[I added the numbering.](https://old.reddit.com/r/explainlikeimfive/comments/2atafo/eli5_what_is_a_vm_and_whats_the_point_of_running/ciyk19i/)
>It's a virtual machine. Basically, it's one or more computers pretending to be one or more computers. Believe it or not, this is incredibly useful.
>1. Say you have some services that are busy during the day and others that are busy at night. You need 50 computers to do each of those things. You can now do both with 50 computers by giving priority to VMs based on time of day.
1.1. If you're running some services during the day and other services during the night, then these services won't happen at different times and won't interfere with each other! Why do you need VMs to distinguish these services?
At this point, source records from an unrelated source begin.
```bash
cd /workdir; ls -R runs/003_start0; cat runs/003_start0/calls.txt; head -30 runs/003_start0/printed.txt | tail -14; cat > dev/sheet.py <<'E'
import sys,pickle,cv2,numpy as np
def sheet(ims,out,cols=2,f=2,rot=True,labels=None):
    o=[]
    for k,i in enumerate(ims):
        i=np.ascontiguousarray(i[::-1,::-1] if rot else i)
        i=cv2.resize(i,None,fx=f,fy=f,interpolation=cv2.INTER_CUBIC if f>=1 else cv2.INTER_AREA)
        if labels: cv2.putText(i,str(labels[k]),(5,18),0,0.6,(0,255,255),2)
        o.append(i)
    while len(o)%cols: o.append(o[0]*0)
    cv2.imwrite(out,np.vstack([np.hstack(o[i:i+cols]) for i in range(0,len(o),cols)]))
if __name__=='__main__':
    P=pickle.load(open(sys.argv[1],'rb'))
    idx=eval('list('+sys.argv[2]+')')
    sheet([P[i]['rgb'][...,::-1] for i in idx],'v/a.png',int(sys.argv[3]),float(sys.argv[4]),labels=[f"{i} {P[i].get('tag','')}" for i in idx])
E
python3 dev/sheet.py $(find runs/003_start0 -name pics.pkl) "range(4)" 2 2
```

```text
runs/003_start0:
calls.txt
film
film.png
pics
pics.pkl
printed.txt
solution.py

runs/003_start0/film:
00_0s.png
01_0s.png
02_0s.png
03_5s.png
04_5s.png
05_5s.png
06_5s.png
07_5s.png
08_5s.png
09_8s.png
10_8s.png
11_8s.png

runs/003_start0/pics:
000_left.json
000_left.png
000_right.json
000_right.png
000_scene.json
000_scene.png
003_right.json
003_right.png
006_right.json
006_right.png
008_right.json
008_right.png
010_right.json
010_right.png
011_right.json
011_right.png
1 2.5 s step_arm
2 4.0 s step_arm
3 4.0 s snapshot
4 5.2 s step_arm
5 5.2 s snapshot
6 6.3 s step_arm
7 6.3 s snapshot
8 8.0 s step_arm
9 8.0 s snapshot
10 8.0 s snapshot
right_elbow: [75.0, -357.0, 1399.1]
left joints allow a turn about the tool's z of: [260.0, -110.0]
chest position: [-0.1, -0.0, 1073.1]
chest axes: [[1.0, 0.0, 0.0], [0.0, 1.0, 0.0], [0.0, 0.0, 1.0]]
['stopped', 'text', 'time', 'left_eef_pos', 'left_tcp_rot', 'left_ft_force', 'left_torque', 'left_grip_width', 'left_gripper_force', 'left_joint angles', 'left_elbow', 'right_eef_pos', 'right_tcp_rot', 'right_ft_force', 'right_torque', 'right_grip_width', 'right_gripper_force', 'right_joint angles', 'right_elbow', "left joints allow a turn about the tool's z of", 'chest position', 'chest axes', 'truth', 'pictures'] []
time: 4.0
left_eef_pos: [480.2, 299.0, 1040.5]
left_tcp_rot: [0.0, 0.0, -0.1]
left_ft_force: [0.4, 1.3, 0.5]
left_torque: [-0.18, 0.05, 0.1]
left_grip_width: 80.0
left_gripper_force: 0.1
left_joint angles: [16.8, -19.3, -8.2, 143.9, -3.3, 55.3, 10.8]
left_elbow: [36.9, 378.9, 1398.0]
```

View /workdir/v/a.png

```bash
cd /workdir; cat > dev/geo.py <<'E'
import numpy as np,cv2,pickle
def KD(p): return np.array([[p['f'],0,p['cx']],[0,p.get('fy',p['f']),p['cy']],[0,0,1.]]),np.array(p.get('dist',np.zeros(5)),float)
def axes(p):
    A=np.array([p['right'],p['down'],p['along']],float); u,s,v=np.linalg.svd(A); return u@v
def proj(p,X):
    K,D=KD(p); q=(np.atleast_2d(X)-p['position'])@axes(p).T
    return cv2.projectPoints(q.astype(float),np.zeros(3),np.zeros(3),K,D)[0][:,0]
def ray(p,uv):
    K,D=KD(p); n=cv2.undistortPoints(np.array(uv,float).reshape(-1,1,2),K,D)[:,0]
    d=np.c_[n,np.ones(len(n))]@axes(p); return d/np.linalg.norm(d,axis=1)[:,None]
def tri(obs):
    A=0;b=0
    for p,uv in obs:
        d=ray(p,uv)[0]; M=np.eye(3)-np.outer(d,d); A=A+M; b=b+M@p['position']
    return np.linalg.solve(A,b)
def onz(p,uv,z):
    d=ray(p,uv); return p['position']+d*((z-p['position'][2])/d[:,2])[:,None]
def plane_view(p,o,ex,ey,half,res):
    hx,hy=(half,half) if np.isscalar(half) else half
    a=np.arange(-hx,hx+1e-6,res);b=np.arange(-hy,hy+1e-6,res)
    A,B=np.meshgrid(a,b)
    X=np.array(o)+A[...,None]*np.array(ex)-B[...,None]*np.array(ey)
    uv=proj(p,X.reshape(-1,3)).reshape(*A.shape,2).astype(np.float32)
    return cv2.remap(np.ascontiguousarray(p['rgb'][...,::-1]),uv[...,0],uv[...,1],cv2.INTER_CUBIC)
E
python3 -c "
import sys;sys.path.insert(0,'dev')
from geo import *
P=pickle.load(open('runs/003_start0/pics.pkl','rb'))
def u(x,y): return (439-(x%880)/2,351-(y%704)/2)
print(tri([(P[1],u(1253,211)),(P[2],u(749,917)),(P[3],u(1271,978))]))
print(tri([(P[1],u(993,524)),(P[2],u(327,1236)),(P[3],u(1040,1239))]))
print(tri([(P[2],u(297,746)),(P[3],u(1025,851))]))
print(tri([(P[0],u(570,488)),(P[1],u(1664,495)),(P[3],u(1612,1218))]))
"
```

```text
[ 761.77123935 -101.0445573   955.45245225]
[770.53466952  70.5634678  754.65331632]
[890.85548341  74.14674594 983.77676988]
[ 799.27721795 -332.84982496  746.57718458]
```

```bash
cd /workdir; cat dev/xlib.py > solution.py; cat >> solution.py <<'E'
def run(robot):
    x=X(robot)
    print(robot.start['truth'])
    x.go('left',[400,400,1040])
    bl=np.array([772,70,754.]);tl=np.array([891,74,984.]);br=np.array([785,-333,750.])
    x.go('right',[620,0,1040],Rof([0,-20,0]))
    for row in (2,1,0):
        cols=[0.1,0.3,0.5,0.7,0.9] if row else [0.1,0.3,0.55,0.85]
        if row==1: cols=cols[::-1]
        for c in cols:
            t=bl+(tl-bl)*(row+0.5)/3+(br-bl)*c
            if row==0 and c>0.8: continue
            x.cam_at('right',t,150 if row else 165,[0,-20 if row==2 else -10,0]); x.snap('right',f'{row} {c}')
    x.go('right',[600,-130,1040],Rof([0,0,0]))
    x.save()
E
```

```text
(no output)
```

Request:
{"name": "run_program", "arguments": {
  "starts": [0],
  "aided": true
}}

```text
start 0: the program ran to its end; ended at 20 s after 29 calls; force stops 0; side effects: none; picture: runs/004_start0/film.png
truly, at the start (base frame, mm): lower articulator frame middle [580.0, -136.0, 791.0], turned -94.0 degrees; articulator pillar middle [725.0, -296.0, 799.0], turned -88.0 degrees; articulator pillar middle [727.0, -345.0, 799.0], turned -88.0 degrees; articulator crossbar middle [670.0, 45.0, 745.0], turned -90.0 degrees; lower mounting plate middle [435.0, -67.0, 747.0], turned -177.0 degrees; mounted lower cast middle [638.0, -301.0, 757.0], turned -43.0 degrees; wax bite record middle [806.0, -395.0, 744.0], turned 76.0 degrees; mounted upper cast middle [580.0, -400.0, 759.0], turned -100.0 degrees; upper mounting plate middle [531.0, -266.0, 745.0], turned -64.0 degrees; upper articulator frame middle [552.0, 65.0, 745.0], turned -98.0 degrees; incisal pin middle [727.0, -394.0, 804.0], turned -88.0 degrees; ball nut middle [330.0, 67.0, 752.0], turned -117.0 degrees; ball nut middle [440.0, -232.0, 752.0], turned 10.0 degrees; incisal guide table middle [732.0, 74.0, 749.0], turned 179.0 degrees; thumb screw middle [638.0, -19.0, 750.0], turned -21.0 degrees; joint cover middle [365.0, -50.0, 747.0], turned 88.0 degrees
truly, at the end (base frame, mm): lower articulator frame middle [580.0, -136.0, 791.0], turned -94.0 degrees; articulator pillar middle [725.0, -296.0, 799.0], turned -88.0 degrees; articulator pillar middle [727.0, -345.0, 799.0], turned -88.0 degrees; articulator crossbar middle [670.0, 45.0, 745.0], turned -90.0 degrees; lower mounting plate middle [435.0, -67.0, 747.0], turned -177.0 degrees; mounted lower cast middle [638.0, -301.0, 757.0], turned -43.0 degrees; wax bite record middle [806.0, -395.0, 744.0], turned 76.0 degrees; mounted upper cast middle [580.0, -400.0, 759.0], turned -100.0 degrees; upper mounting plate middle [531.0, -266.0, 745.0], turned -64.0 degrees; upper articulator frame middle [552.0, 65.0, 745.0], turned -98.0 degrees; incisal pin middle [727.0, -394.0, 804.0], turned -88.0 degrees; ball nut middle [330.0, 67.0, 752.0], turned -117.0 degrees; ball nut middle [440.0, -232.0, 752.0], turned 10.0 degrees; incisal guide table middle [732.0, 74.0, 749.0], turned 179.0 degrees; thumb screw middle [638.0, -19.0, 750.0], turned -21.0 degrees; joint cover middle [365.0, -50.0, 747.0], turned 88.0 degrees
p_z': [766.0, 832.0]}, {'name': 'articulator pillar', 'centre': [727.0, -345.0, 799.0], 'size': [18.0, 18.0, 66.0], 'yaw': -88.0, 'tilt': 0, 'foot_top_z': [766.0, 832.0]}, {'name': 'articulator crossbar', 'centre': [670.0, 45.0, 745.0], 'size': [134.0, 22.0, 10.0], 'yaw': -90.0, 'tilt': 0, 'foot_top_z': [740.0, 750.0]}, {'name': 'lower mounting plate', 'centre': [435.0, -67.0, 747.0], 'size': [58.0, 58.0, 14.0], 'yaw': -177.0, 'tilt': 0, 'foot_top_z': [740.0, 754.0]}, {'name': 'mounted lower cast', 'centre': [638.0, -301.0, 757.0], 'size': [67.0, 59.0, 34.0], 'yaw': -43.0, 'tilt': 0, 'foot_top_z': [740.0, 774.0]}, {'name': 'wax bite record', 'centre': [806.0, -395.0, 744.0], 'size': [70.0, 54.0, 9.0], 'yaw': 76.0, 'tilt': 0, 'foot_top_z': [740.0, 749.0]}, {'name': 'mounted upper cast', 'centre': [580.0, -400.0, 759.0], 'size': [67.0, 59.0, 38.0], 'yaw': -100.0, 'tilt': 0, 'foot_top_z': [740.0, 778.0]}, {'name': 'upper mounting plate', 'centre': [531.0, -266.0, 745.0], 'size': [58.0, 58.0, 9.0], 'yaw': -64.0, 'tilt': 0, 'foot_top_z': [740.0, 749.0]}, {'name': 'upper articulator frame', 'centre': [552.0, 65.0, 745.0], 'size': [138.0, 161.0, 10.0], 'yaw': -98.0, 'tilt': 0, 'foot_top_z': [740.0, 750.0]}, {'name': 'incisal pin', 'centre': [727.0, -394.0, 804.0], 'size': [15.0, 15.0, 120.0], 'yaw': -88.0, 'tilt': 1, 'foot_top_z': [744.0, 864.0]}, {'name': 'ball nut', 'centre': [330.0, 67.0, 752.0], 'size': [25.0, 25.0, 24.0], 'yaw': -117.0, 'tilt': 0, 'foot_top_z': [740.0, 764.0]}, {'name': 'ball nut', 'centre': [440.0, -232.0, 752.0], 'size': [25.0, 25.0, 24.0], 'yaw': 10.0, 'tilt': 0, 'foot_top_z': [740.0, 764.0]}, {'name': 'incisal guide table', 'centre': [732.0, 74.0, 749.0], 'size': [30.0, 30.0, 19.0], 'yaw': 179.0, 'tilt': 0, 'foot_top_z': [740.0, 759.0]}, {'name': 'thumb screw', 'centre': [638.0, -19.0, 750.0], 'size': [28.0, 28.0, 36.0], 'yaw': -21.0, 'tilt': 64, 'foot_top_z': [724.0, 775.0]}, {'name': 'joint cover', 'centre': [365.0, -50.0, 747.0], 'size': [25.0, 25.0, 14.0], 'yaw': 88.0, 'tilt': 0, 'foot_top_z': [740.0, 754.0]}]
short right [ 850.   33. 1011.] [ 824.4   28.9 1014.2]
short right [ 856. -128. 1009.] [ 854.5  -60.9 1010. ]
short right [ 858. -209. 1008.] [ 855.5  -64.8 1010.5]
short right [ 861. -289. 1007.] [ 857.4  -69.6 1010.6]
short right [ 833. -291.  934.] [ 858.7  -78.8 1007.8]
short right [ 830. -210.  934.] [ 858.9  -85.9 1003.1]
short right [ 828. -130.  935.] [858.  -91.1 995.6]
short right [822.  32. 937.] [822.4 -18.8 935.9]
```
>2. Say you have mission-critical services. You put them on some VMs hosted on a farm of computers. One of the computers has a hardware failure. Without affecting the uptime of the service, you can take the physical machine out of the farm and repair or replace it.
2.1. This sounds like uploading the mission-critical services to a cloud server? Then why do you need VMs? What if the VMs are on the computer that had crashed?
>3. Say you have a lot of little tiny apps that don't really need much power at all. You can put them each on independent VMs, all running on one or two physical computers, saving a boatload of money on hardware.
3.1. If your "tiny apps" "don't really need much power at all", then how can you save money on hardware? Why do you need "independent VMs"?